Обычно Третьякова ходит с распущенными волосами. Они у нее немного ниже плеч, светлые и слегка волнистые. А сегодня она убрала их в хвост. У нее, оказывается, уши не проколоты… и такая маленькая круглая мочка. А на виске крохотная темная, почти черная, родинка.
– Итак, работаем в парах. Вот вам карточки с вопросами по теме прошлого урока. Значит так, по очереди друг другу отвечаете на эти вопросы. Затем тут же карточку подписываете и ставите друг другу оценки. Пятерки абы как не лепите. Я проверю. Спрошу у двоих-троих на свое усмотрение. И если моя оценка с вашей не совпадет, разделю ее на обоих. Ясно?
Я поворачиваюсь к Третьяковой всем корпусом.
– Ну что, Лена, – спрашиваю, – расскажешь, какие бывают кровотечения?
Она бросает на меня быстрый тяжелый взгляд. И молчит.
– Кровотечение бывает венозное, артериальное, паренхиматозное, капиллярное, – отвечаю сам. Ну и в итоге рассказываю ей вкратце всю прошлую тему. А что еще делать?
Она лишь в конце нарушает молчание:
– Ты надо мной издеваешься?
– Даже мысли не было.
– Тогда что тебе от меня нужно?
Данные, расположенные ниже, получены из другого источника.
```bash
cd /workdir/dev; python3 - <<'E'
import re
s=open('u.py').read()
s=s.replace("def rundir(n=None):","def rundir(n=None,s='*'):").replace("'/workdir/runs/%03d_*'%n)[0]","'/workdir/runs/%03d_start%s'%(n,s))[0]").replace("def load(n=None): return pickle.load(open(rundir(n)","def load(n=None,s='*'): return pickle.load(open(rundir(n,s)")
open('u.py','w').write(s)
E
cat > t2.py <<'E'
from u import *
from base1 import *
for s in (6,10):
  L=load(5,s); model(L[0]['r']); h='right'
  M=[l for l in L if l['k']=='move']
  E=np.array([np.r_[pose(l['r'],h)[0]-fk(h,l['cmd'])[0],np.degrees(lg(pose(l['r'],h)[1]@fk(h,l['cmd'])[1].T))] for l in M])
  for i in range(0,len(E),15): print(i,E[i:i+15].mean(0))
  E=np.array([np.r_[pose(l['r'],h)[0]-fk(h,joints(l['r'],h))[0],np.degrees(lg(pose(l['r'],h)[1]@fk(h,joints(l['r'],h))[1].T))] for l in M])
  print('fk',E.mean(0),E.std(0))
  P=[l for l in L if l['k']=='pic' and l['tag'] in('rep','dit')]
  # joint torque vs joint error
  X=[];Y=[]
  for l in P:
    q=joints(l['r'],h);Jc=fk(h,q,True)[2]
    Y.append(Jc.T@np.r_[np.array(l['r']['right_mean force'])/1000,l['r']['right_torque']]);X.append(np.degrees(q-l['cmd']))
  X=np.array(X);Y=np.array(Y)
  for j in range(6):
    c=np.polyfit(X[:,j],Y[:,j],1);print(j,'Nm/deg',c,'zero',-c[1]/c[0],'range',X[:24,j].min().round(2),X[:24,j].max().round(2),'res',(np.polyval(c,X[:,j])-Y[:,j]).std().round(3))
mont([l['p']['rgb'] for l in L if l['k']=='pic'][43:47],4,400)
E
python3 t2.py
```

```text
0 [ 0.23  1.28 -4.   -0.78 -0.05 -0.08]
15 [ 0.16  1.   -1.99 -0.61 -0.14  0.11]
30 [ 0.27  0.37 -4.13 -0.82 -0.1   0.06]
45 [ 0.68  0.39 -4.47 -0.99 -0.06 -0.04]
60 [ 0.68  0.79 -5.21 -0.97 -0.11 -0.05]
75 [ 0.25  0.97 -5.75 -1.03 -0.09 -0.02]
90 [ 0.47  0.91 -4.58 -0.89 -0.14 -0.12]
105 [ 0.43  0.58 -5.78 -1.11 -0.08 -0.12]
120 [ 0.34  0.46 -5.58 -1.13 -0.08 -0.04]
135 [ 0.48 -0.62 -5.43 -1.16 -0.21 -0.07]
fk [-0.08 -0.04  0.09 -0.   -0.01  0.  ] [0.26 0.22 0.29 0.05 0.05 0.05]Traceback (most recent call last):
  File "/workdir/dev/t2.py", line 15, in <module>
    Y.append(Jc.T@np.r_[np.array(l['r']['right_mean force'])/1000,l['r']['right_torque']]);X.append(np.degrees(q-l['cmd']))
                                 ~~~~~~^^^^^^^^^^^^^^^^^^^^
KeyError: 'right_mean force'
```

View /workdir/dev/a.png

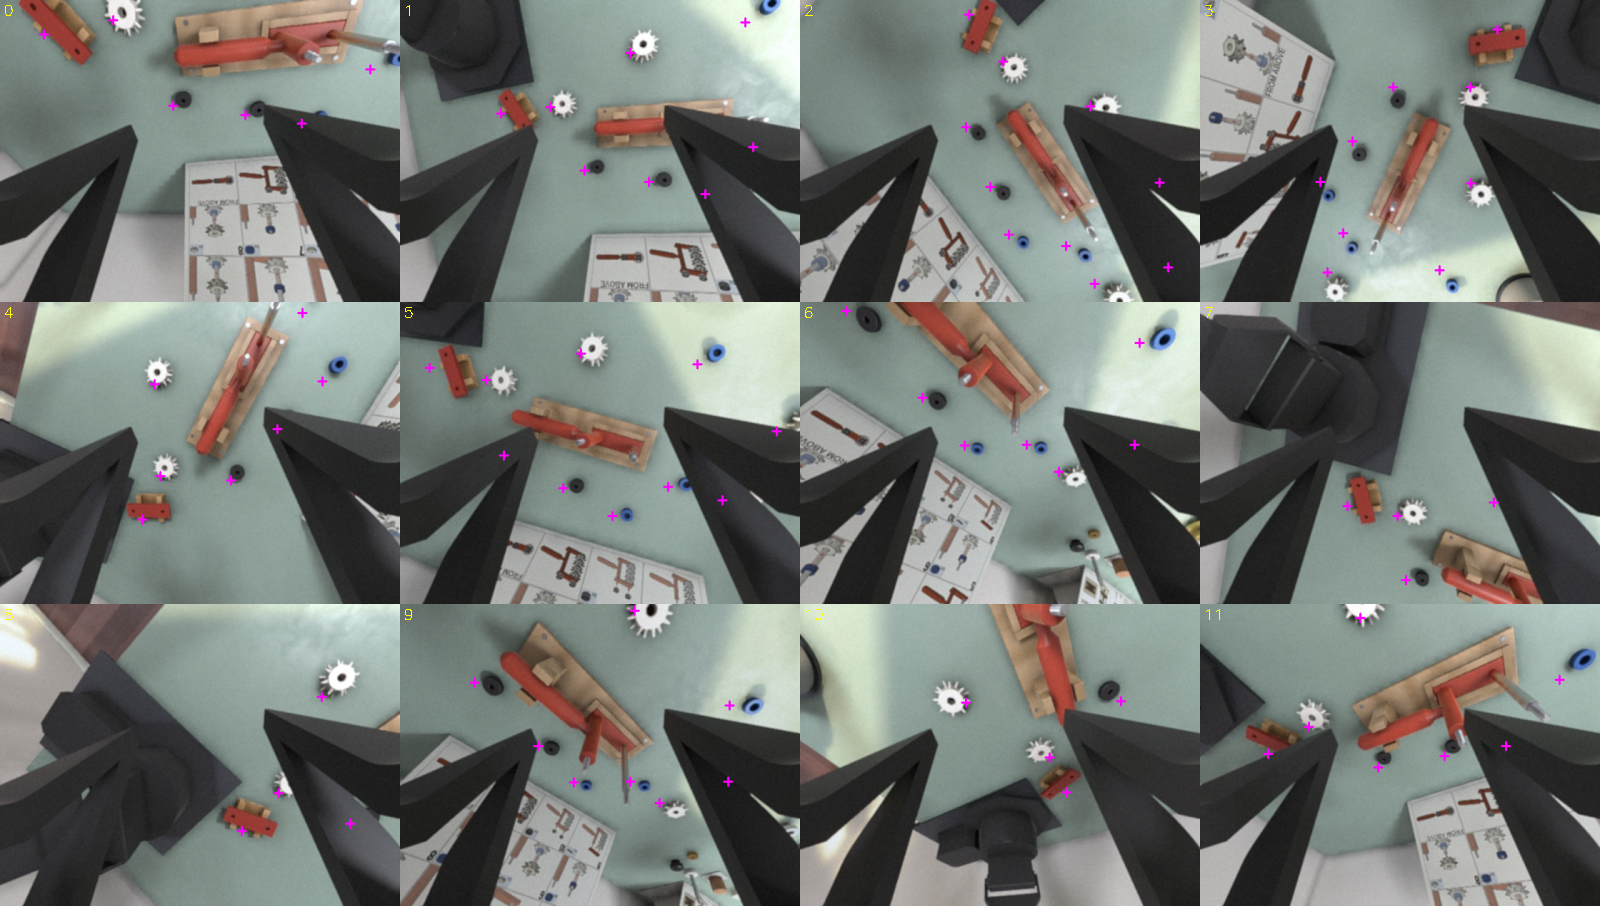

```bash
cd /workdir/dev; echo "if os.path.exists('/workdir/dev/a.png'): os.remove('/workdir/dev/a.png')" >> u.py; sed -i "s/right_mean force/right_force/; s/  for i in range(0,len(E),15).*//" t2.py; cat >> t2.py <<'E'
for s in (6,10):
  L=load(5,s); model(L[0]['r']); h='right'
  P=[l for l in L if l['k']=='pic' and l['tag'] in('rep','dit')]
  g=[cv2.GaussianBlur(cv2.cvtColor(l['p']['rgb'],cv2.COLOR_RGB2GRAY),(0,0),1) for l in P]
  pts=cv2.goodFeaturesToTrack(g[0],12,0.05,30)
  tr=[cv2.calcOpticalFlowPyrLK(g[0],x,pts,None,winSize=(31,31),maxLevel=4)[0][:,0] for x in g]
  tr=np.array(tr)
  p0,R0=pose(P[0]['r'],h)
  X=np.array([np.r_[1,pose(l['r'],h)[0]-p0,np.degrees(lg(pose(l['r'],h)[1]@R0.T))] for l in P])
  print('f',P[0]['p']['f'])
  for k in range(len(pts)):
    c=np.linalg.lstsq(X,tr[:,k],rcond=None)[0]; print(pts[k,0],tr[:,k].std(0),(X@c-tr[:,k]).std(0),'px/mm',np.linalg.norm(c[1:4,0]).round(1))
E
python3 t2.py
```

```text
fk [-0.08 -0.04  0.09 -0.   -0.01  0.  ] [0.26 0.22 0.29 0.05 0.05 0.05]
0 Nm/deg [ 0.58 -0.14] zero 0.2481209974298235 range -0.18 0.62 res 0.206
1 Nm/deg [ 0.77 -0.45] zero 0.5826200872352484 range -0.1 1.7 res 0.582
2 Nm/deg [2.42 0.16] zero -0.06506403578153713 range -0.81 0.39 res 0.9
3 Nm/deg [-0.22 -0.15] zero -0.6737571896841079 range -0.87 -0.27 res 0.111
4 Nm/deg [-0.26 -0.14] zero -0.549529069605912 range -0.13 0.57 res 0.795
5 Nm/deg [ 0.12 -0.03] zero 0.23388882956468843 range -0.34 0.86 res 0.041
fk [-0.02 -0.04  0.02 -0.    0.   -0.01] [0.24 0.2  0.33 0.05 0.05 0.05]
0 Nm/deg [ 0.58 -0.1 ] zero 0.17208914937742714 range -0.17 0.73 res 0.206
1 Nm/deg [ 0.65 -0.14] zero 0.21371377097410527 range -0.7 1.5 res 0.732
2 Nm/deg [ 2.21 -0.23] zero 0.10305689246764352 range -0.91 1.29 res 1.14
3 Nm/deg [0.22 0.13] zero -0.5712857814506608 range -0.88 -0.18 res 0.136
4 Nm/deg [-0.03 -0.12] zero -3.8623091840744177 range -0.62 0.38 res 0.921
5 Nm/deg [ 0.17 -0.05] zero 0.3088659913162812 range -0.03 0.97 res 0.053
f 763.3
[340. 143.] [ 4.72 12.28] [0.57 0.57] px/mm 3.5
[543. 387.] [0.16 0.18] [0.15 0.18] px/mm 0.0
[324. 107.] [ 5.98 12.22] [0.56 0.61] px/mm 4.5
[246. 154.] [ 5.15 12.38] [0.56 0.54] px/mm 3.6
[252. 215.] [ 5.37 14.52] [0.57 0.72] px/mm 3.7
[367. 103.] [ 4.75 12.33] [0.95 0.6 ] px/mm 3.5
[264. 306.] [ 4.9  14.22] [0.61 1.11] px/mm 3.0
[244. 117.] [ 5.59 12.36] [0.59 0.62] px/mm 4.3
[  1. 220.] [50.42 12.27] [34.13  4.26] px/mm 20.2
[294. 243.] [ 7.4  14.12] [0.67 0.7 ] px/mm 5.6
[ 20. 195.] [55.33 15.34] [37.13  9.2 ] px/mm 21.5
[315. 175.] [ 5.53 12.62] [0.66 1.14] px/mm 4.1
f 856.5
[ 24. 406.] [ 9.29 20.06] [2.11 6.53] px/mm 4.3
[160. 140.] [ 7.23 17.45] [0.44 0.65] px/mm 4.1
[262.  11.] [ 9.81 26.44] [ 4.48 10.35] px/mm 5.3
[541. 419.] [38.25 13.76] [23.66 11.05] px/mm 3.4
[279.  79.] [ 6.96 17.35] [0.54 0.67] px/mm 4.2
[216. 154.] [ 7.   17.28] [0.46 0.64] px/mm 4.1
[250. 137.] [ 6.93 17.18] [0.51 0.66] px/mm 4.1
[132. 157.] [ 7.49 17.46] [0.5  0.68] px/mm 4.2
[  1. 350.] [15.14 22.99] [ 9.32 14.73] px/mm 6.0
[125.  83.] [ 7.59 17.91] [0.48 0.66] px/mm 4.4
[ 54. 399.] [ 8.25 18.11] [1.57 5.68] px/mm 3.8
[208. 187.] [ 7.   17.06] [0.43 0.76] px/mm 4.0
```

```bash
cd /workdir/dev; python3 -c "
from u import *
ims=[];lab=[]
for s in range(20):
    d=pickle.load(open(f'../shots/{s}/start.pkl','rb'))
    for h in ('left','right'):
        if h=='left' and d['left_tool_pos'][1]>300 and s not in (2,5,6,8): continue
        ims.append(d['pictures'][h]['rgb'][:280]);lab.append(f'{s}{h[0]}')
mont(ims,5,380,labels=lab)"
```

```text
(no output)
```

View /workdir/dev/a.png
Больше меня ссорить не с кем. Я и так одна, меня и так все ненавидят…
– А тебе нужно, чтобы тебя все любили? Тогда зачем ты выступала против всех? Где логика?
Она снова бросает на меня взгляд, на этот раз долгий и полный ненависти. И ничего не отвечает.
– Новая тема – переломы, – вполуха слышу Бурунова. – Какие бывают… симптомы… первая помощь…
Третьякова открывает тетрадь и начинает писать под диктовку. А я наблюдаю за ней.
– Герман Горр! – окликает меня ОБЖшник. – Почему не записываешь? Всё уже знаешь?
– Ну да.
– В таком случае к доске. Вместе с Третьяковой. Продемонстрируешь наглядно свои знания.
Третьякова, встрепенувшись, округляет глаза, но возражать ему не смеет. Мы оба подходим к нему, только она заметно нервничает.
Бурунов выдвигает на середину кушетку, на которой обычно показывает нам эту самую первую помощь чаще на манекене, но иногда и на ком-то из наших. И объявляет:
– Третьякова ложится. У нее сломана голень.
Она стоит в нерешительности, и он повышает голос:
– Третьякова ложится!
Она, поколебавшись, присаживается, а затем вытягивается вдоль кушетки. А я стою над ней, как на сцене.